He was gone before Elsa could thank him. She drove slowly onto Welty land, noticing that it was soggy from rain but hadn’t been flooded. The camp was situated between two cotton fields and set well back from the road. A guardhouse stood at the fenced entrance to the camp.

Elsa came to it and stopped.

A man stood there holding a shotgun.
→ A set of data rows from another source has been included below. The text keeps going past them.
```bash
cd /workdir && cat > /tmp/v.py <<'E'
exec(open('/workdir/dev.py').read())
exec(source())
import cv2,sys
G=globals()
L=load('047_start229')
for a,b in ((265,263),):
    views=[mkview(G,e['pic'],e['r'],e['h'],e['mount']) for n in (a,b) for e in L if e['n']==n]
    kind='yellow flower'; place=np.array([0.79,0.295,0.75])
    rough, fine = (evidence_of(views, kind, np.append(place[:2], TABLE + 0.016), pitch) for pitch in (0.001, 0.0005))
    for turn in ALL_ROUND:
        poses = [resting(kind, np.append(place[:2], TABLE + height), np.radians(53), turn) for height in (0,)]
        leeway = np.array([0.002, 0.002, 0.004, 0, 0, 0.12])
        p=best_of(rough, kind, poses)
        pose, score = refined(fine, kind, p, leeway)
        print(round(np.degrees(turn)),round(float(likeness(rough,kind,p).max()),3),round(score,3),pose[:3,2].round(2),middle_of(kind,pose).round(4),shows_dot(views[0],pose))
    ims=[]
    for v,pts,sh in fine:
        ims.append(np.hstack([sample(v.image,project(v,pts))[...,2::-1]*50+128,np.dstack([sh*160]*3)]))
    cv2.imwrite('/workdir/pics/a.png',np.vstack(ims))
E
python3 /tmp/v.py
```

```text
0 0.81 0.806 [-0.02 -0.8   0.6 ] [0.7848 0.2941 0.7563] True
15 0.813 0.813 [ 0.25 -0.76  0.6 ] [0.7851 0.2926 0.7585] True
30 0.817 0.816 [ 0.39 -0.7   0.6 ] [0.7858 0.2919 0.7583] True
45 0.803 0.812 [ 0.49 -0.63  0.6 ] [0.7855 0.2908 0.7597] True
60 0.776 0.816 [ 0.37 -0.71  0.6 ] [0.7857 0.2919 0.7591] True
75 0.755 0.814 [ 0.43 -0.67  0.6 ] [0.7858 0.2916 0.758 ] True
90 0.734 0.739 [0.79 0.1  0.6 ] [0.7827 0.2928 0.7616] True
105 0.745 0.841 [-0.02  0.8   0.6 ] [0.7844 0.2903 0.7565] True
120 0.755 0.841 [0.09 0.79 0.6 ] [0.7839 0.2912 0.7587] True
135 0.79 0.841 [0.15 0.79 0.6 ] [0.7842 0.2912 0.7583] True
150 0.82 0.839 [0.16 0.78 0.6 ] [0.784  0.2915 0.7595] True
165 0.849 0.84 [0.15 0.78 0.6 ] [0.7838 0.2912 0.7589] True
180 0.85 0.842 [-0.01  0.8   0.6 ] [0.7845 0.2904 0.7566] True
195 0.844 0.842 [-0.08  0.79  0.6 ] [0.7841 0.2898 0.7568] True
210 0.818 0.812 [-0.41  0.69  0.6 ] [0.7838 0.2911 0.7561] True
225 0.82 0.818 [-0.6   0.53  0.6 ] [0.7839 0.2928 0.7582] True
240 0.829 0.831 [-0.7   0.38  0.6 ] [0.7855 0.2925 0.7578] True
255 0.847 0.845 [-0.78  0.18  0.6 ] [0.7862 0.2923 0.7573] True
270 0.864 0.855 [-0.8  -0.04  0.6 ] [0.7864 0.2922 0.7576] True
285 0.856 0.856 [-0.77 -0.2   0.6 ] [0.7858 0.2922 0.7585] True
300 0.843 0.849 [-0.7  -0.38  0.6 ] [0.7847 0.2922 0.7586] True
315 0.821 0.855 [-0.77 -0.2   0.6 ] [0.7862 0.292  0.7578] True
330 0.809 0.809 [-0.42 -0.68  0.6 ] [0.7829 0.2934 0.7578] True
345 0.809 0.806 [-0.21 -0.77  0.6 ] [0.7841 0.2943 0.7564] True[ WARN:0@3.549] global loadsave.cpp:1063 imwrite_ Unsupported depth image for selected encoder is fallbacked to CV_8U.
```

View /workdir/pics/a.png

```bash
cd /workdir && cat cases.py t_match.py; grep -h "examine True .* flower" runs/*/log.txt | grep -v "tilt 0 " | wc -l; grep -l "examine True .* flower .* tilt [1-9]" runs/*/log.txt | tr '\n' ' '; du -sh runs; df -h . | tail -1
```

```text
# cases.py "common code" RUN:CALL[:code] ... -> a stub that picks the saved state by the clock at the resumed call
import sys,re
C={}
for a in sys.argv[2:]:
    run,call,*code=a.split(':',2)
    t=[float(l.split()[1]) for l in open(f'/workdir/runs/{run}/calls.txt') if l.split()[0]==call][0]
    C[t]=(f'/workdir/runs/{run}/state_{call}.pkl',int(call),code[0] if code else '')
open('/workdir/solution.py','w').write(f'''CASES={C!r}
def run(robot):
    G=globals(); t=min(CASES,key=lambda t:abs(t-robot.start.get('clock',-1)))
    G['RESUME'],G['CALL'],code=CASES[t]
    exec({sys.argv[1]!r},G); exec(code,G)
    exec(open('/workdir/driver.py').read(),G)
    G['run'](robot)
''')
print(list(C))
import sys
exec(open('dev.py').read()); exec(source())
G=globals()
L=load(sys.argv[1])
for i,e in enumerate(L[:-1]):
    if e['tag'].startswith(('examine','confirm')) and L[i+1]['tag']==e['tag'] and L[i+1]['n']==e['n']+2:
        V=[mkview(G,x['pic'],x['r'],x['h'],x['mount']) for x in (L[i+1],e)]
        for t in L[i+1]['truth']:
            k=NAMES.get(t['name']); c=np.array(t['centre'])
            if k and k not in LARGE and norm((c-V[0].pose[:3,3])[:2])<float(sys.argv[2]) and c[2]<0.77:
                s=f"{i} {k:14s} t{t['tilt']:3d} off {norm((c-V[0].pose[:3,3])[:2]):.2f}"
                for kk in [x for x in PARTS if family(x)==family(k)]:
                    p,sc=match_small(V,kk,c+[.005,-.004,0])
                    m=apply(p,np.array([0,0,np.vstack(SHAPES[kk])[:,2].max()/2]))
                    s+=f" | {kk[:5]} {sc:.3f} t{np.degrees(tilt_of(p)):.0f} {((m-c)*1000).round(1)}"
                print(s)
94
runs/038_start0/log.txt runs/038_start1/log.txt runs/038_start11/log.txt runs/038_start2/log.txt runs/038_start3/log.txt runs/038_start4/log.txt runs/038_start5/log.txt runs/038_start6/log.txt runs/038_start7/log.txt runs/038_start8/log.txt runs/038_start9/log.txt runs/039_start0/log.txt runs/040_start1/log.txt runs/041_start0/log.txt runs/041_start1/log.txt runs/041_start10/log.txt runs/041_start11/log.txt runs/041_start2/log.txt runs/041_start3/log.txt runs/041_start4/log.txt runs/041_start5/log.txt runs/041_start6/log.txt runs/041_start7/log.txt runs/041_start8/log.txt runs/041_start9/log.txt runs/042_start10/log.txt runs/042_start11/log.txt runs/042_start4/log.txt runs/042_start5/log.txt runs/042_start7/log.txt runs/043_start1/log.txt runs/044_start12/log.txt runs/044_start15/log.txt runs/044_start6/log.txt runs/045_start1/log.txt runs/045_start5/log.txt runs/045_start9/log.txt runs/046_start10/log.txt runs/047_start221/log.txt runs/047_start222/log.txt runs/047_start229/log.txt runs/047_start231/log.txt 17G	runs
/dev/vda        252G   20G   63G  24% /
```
He was whippet-thin, with a pencil neck and an elbow-sharp chin. A hat covered close-cut gray hair.

“Hello, sir,” she said.

The man stepped up to the truck, peered inside. “You flooded out?”

“Yes, sir.”

“We only take families here,” he said. “No riffraff. No Negroes. No Mexicans.” He eyed the three of them. “No single women.”

“My husband is coming home tomorrow,” Elsa said. “He’s picking peas.” She paused. “Grant sent us.”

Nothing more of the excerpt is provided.